BAB 8

14 5 3
                                    

Awalnya Sean merasa bahagia kala mengetahui sang Ayah akan pergi ke luar kota untuk pekerjaannya. Ia bisa membayangkan ketenangan yang akan dia dapatkan. Setidaknya ia dapat waktu tiga hari waktu tanpa tekanan. Awalnya begitu. Tetapi..

"Kau akan berada di rumah Julian selama aku pergi."

Tentu saja Sean tidak bisa menentang perintah itu.

Di sinilah Sean.

Malam itu ia terbaring di lantai yang keras dengan beralaskan sebuah kain tipis. Sedangkan di atas ranjang sebelahnya, Julian tidur dengan begitu nyaman. Bayangkan saja, sehari-hari Sean berada di atas kasur empuk nan nyaman dan tentu saja mahal tetapi kini ia harus tidur di lantai tanpa bantal. Apalagi ruangannya cukup panas membuat Sean tidak bisa memejamkan matanya sebentar saja.

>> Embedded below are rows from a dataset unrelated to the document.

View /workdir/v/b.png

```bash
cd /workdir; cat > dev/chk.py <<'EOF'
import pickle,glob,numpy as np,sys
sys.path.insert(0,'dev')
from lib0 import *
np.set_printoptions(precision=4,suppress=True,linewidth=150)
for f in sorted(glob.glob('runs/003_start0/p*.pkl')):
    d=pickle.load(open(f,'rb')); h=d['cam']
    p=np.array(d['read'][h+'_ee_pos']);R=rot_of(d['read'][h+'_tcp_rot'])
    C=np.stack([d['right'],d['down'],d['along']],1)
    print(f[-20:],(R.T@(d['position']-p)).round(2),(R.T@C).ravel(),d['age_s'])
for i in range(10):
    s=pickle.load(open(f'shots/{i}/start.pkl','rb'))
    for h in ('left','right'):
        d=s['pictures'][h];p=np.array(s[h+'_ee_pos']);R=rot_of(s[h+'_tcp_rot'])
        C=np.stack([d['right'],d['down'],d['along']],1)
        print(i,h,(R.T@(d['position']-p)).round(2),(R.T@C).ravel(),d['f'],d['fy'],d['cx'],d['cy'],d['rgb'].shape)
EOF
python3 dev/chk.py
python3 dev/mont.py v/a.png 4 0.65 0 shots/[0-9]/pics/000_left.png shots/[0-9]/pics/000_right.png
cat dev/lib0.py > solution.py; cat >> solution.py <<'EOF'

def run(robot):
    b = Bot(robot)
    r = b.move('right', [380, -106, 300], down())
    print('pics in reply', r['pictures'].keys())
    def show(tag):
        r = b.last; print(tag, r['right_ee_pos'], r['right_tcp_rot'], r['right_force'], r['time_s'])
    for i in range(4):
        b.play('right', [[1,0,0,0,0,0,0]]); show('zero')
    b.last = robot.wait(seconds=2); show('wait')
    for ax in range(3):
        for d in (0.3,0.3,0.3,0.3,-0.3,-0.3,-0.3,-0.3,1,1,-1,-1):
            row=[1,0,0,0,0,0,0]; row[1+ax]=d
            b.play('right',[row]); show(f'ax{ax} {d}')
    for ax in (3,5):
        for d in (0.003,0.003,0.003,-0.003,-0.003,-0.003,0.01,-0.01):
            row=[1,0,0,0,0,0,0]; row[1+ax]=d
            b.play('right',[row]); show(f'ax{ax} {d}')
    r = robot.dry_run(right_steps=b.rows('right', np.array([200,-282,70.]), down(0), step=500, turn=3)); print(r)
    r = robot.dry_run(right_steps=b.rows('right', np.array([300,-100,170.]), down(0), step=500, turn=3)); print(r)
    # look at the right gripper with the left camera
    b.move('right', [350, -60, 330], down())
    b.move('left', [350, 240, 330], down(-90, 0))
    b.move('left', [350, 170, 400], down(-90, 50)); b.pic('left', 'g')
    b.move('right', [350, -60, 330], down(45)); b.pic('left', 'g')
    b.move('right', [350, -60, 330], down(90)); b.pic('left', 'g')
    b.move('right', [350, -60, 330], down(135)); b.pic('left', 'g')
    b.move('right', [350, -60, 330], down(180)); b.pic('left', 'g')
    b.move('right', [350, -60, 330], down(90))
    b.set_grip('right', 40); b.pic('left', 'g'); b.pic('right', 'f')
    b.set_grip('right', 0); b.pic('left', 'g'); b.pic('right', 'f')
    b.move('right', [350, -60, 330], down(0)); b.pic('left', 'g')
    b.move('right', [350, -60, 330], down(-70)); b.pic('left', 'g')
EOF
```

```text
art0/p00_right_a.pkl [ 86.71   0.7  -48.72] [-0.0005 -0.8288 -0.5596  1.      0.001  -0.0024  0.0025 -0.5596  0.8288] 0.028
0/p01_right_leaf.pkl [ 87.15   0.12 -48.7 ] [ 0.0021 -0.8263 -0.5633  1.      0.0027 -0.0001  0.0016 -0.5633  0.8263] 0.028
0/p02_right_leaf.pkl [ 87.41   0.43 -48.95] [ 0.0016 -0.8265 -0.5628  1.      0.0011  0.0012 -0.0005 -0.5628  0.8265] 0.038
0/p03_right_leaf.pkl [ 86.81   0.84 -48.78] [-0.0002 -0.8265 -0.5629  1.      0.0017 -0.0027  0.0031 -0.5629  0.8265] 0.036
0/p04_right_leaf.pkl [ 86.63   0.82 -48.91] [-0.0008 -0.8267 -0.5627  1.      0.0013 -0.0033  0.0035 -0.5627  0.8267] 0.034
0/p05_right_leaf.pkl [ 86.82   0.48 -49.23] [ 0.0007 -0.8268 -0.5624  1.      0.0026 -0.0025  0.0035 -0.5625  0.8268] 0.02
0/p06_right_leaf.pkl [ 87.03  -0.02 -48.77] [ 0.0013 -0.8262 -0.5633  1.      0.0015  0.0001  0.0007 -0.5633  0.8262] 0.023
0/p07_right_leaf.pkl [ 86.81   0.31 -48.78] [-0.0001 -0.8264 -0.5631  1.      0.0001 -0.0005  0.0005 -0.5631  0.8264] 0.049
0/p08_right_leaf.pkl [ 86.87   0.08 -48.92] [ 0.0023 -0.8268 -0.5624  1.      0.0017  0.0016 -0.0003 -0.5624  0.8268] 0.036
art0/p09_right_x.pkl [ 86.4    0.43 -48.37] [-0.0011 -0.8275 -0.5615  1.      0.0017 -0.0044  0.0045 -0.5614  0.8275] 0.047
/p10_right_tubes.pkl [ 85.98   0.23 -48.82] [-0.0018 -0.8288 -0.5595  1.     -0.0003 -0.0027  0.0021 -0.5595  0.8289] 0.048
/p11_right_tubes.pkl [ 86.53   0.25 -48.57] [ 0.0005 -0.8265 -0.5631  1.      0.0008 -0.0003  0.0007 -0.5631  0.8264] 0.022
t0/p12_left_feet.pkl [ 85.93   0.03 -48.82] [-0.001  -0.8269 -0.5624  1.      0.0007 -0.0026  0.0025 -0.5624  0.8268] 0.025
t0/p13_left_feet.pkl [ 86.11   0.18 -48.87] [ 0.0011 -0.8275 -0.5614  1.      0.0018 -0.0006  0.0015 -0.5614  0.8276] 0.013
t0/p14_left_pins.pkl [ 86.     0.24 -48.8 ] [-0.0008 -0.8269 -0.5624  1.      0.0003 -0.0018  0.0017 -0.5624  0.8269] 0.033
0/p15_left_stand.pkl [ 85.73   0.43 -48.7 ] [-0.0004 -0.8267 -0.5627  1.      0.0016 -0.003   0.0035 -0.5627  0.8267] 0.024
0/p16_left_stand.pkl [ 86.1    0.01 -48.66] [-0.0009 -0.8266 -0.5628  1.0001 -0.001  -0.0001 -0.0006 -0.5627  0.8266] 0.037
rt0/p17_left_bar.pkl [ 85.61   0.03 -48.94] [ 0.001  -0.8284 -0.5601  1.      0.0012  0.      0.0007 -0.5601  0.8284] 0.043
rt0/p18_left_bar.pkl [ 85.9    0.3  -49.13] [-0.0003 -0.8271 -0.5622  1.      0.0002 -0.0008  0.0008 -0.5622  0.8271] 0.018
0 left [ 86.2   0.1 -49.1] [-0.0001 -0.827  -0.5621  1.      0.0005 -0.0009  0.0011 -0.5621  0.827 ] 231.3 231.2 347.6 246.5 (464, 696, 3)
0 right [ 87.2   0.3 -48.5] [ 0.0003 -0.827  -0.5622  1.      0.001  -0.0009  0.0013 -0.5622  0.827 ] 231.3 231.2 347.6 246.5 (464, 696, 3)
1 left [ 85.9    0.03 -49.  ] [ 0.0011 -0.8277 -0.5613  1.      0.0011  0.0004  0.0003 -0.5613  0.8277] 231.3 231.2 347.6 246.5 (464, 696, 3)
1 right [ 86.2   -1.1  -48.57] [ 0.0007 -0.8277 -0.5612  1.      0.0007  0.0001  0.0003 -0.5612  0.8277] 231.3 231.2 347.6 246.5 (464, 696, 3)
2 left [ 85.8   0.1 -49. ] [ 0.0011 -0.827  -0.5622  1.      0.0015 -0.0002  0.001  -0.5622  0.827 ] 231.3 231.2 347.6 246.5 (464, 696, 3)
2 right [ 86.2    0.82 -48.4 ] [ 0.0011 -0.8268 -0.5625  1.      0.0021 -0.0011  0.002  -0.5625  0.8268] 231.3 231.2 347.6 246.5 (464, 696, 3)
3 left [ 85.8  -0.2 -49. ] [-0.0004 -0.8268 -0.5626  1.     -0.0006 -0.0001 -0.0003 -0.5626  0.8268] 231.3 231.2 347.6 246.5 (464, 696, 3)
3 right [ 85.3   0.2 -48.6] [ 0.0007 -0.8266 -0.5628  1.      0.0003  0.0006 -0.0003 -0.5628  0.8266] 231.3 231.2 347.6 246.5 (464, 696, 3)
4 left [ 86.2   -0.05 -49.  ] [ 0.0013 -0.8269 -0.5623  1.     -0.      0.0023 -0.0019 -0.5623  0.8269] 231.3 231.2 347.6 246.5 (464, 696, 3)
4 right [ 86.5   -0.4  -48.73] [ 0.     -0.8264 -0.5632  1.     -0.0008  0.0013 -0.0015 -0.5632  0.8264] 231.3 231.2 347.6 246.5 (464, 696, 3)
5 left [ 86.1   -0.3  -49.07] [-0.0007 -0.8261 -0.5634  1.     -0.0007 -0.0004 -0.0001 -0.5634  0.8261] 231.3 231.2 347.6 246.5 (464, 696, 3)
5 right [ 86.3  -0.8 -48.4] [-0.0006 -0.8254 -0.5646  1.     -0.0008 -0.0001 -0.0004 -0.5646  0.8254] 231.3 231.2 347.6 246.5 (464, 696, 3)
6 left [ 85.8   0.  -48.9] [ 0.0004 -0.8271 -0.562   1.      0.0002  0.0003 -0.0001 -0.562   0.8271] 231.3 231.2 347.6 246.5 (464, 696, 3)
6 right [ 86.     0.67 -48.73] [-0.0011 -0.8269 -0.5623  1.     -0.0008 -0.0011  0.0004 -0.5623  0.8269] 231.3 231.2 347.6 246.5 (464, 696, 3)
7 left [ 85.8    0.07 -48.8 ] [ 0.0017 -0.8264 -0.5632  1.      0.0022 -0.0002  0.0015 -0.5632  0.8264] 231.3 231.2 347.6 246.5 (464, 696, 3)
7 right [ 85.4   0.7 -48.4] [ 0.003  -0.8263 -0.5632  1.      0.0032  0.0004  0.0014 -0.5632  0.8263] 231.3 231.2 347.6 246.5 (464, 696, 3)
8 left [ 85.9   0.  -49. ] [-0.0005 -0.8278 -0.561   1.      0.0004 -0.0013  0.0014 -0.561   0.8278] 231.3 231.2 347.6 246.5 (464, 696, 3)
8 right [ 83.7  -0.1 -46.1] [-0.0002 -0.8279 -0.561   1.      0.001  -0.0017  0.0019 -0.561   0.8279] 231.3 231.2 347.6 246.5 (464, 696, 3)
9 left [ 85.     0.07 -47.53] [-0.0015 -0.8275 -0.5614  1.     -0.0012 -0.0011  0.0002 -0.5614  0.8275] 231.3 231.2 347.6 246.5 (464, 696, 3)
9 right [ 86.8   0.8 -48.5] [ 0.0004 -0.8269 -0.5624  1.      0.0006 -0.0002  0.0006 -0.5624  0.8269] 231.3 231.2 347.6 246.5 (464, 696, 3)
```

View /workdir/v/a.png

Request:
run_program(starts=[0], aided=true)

Julian telah pergi ke alam mimpinya entah sejauh mana dan Sean terus bergerak ke kanan dan ke kiri mencari posisi yang nyaman untuk tubuhnya. Tapi tidak bisa.

Akhirnya ia menyerah. Ia duduk dan mengusak rambutnya dengan kesal. Melihat Julian sudah mendengkur membuatnya mendengus kesal. Pemuda itu benar-benar menyebalkan. Ingin rasanya Sean mencekik lehernya.

Sean memilih beranjak dan pergi ke luar dari kamar itu. Ia melihat ke sekeliling rumah dan sangat sunyi. Bahkan langkah kakinya terdengar begitu jelas tiap kali bersentuhan dengan lantai kayu itu. Langkah kakinya membawanya ke arah dapur. Ia ambil segelas air lalu menegaknya sekaligus hingga tandas.

Matanya tak sengaja melihat ke arah meja makan. Seketika ia kembali teringat kejadian terakhir saat bersama dengan Lana—Ibu Julian— yang masih tergambar jelas di kepalanya. Bahkan tiap ucapan itu kembali terdengar seolah baru saja ada yang memutarkan rekaman suara itu.

Sean duduk di kursi dekat meja makan itu lalu termenung.

"Bisakah Sean berhenti menari?"

"Banci!"

"Kegiatan bodoh apalagi yang kau lakukan selain menari?"

"Sekali lagi aku melihatmu menari, aku tidak akan segan-segan mematahkan kakimu."

Suara-suara itu terus berputar dan membuat kepala Sean pening seketika. Ia memijat kepalanya dengan harapan pening di kepalanya menghilang.

Ia membuka ponselnya dan menekan tombol pencarian di browsernya.

'Apakah Balet hanya untuk perempuan?'

Ia terus menjelajahi internet itu.

"Meskipun sebagian besar penarinya adalah perempuan, Tetapi Penari pria sangat penting bagi setiap kelompok Balet. Balet bisa dilakukan oleh siapapun itu tanpa memandang gender"

Sean ingin mengirimkan potongan artikel tersebut pada sang Ayah. Tetapi ia yakin, sang ayah akan mengabaikannya. Ia bisa  membayangkan wajah sang ayah akan masam seketika membaca kalimat tersebut.

Ia kembali menjelajahi internet dan menemukan salah satu interview salah satu idola pria yang tengah naik daun.

"Ayahku adalah orang yang berperan paling penting dalam karirku. Ketika ia mengetahui aku suka menari, ia langsung mendaftarkanku ke sekolah balet. Jika ia tidak menyuruhku ikut audisi, aku rasa aku akan menjadi ballerina."

Sean berdecih. "Kenapa beda sekali dengan Ayah? Kenapa tidak ayahnya saja yang menjadi ayahku?"

Tanpa sadar ia terus melihat artis tersebut bahkan melihat seluruh penampilannya di panggung. Sungguh powerfull dan sangat detail. Balet adalah tarian yang memerlukan kekuatan dan energi serta penguasaan panggung yang kuat. Sean membayangkan bahwa jika ia menari balet pasti akan sangat indah.